Momentary Lily is the latest from GoHands, done in the distinctive GoHands style which doesn't bother me one bit, since I am largely immune to animation style (and actually, I thought the mysterious enemies looked kind of cool). But it is also a show assembled entirely from overused tropes and I stopped after episode 1.

Tasokare Hotel is another mystery show, set in a place between our world and the afterlife where spirits go to try to remember who they are and whether they're supposed to be alive or dead. I've seen some negative reviews of it which seem to start from the assumption that it must necessarily be a detective show, and it's terrible from that standpoint, because it isn't a detective show. The main character is there to serve more as a therapist, finding clues to prompt the spirits to tell their own story. I wouldn't normally expect to enjoy a show quite this chill, but I am.

Aquarion: Myth of Emotions is a mecha show trying to go big or go home. So far we've got a big ball of New Age stuff like ancient high-tech civilizations, past lives, and maybe a ghost; quantum weirdness; elemnts from the wilder end of the mecha spectrum including improbably technology, shouted attack names, and ludicrously complicated launch sequences; and all this wrapped up in a most un-anime-like look.

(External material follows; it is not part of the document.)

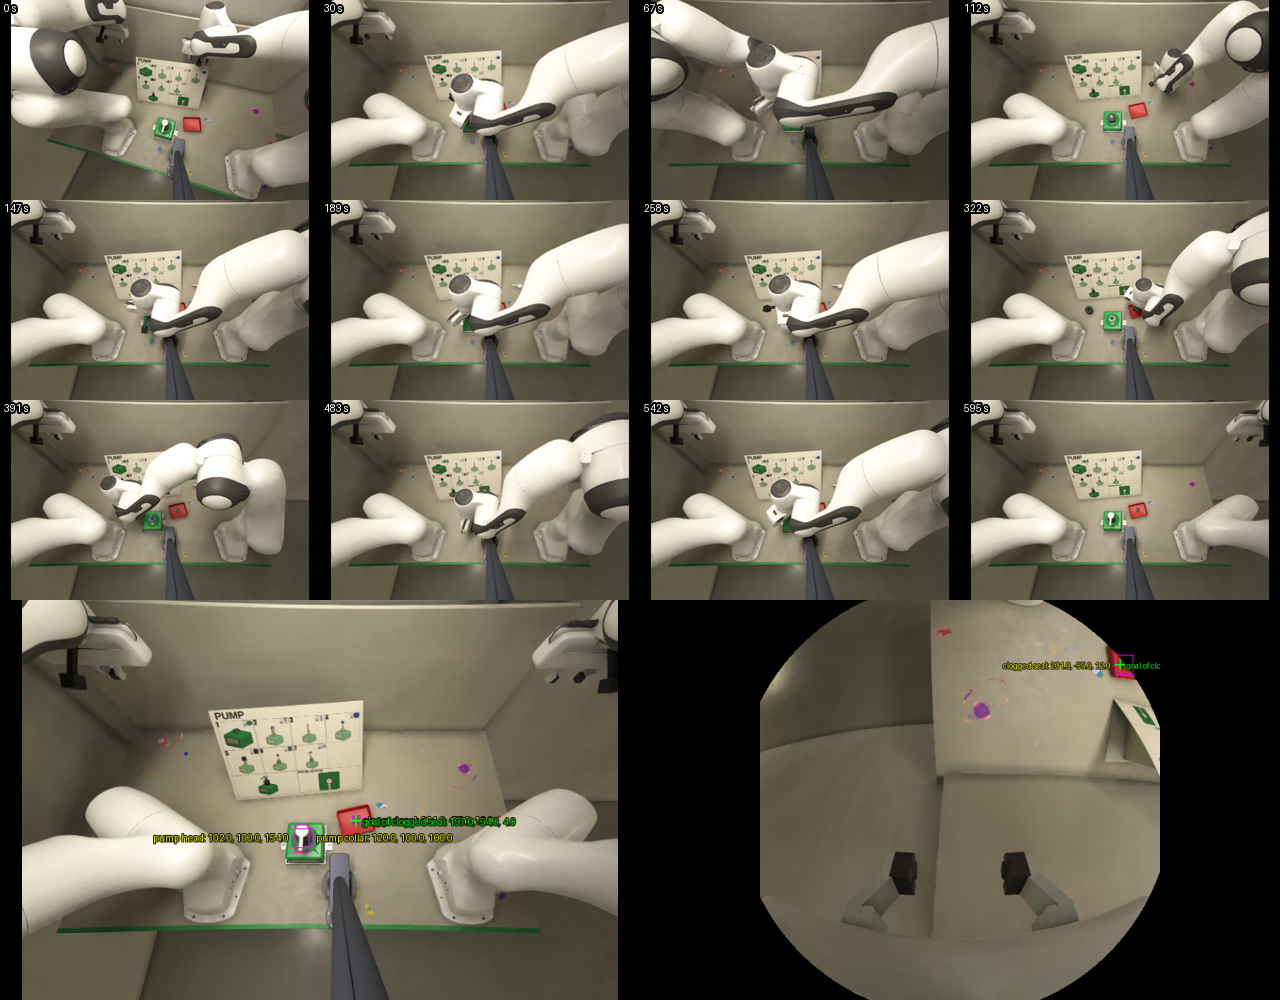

Currently it's all what I believe the internet haters call Cal Arts style, but the trailers have promised substantial content with character animated in CGI.

I worry that this series has bitten off more than it can chew (and, apparently, previous Aquarion series have established a tradition of falling apart and disappointing) but man, this is sure not going to be boring.

The excellent if unfortunately named Toilet-Bound Hanako-kun is back for a second season at last, and it's good to see the old gang again, even if I did see the first episode's twist coming a mile away.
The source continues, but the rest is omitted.